Kinder leben im Lockdown gefährlich (Symbolbild:JouWatch)

Während Deutschlands Politiker den Notstand fortsetzen, weil in Deutschland weiterhin vorerkrankte Menschen von 90 oder 100 Jahren an einem Virus sterben, werden die sozialen Auswirkungen der katastrophalen Chaos-Politik immer schlimmer. Nun schlägt die Verbrechensopfer-Hilfsorganisation „Weißer Ring“ Alarm: Die „Lockdown-bedingte“ Kriminalität geht durch die Decke.

Über 10 Prozent mehr Opfer von Verbrechen wie häuslicher Gewalt, Sexualdelikte und Körperverletzung sind markieren nur die bislang bekanntgewordene Spitze des Eisbergs; denn – wie „Bild“ berichtet – und Zeiten des Lockdowns steigt auch die Gefahr eines massenweisen unentdeckten Missbrauchs von Kindern. Die Zeitung zitiert den Vorsitzenden des „Weißen Rings“ und Ex-BKA-Chef Jörg Ziercke mit den Worten: „Wir müssen leider mit dem Schlimmsten rechnen!“.

Gerade in Zeiten des Lockdowns steige die Gefahr von innerfamiliärer und auch sexueller Gewalt gegen Kinder, und infolge der Schließung von Kitas, Schulen und Sportvereinen entfällt auch die frühzeitige Feststellung von Unregelmäßigkeiten, Verhaltensauffälligkeiten oder Verletzungen durch geschultes Lehrer- und Erzieherpersonal. Schlimmer noch: „Der Lockdown führt dazu, dass wir in einer Phase zunehmender Gereiztheit miteinander leben“, so Ziercke.
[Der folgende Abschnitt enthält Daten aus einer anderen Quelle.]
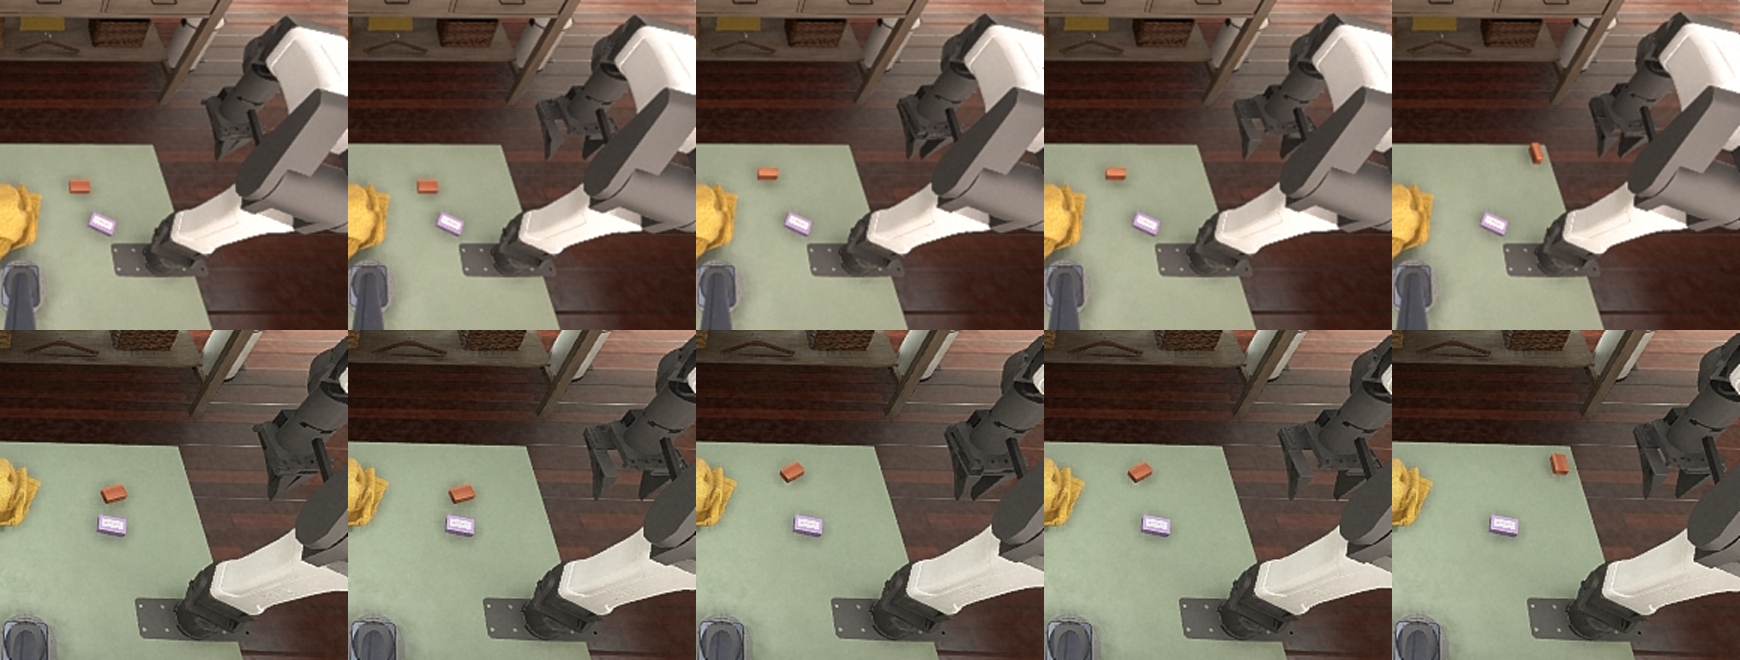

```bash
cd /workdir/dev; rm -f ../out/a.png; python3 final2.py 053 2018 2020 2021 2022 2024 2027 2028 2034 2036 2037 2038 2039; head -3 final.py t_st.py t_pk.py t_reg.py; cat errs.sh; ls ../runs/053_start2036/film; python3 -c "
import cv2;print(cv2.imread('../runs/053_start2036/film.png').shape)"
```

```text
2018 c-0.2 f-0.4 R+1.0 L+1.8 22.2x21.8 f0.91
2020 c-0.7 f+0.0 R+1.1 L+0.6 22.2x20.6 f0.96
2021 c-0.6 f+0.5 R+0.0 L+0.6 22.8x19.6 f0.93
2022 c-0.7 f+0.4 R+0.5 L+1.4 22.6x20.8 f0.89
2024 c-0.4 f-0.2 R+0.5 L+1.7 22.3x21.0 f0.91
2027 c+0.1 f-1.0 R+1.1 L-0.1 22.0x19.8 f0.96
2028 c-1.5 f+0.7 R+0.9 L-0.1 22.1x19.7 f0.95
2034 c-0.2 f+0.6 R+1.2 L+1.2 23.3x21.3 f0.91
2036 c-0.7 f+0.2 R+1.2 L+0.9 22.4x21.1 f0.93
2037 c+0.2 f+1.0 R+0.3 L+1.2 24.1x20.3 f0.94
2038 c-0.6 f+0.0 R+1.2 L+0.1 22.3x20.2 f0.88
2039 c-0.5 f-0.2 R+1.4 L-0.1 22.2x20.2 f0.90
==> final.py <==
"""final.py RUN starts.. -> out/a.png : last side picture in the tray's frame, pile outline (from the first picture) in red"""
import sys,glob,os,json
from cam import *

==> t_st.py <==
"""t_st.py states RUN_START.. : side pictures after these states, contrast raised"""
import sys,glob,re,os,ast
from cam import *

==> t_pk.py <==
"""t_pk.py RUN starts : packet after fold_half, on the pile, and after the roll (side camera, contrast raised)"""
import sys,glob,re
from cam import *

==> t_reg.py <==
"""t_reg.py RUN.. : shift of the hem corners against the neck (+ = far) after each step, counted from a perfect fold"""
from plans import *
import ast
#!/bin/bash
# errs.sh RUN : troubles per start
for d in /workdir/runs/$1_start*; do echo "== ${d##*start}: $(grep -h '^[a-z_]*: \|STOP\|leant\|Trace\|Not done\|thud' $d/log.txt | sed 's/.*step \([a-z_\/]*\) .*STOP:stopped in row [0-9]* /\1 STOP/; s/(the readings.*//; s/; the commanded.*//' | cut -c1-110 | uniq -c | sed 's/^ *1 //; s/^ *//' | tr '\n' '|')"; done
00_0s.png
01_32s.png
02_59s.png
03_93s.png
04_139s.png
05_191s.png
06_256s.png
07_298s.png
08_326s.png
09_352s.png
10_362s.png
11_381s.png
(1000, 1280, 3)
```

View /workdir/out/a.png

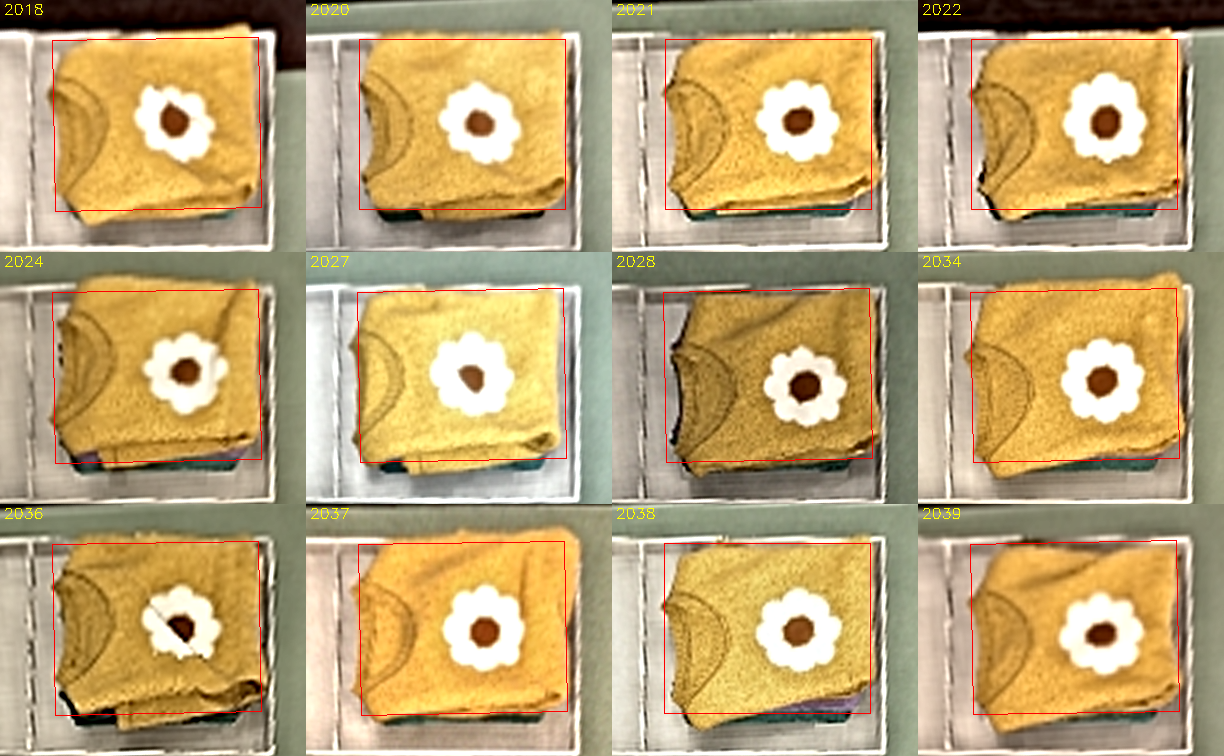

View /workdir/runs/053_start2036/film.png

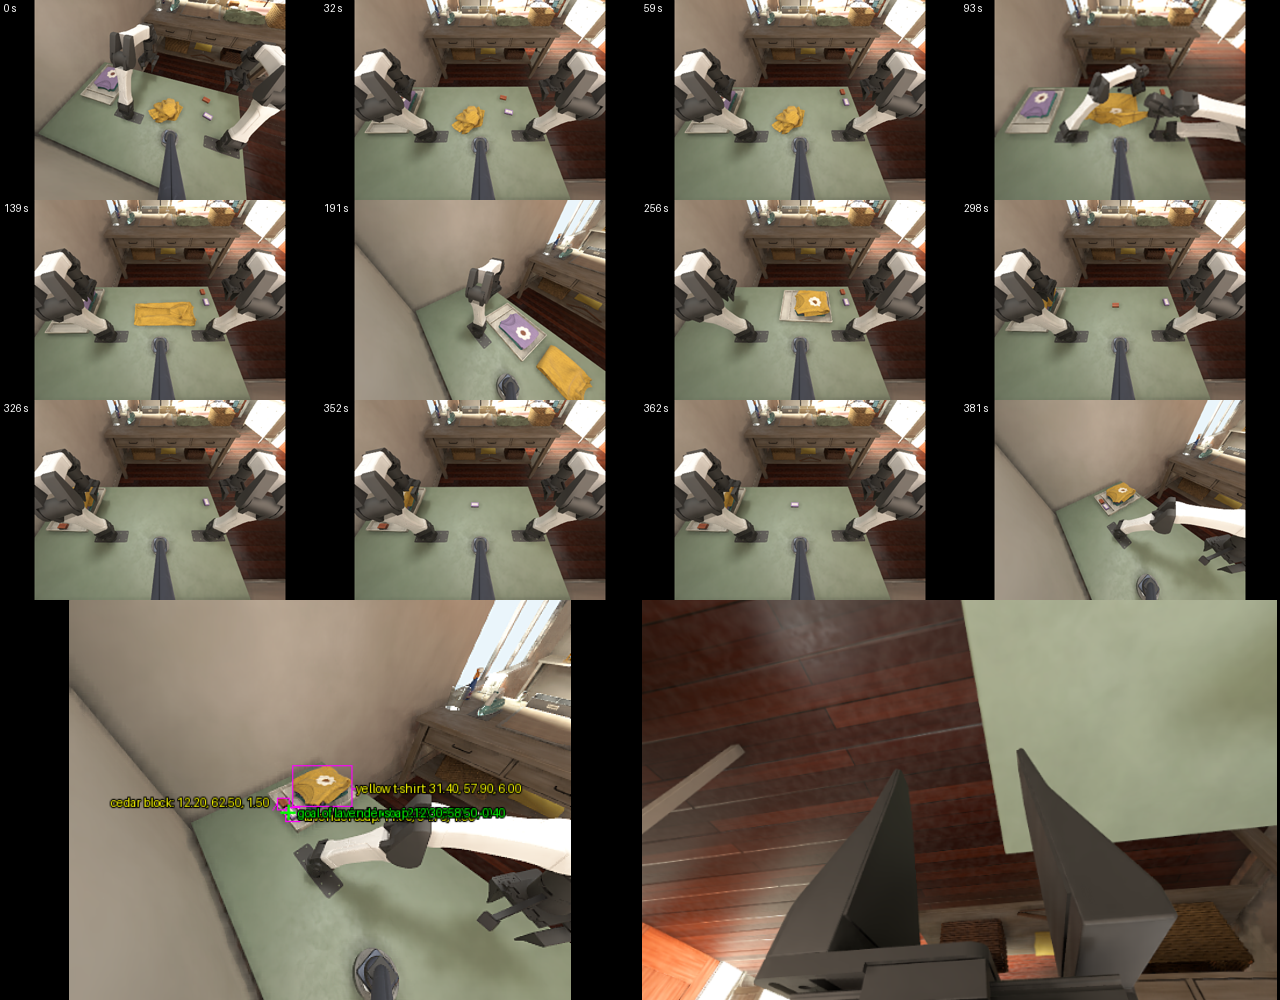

All diese Zustände werden den verantwortunglosen Soziopathen, die uns in Berlin oder München regierend, kaltschnäuzig in Kauf genommen – und zählen nichts gegenüber dem zum Selbstzweck erhobenen, als anscheinend einzigem Ziel staatlichen Handeln verbliebenen „Lebensschutz“, den sie sich auf die Fahnen geschrieben haben. Irgendwann wird man womöglich feststellen können, wieviele Menschenleben durch die Corona-Politik geopfert, gleichgültig akzeptiert und keines Gedankens gewürdigt wurden, um eine künstlich aufgebauschte Pandemie aufrechterhalten zu können. (DM)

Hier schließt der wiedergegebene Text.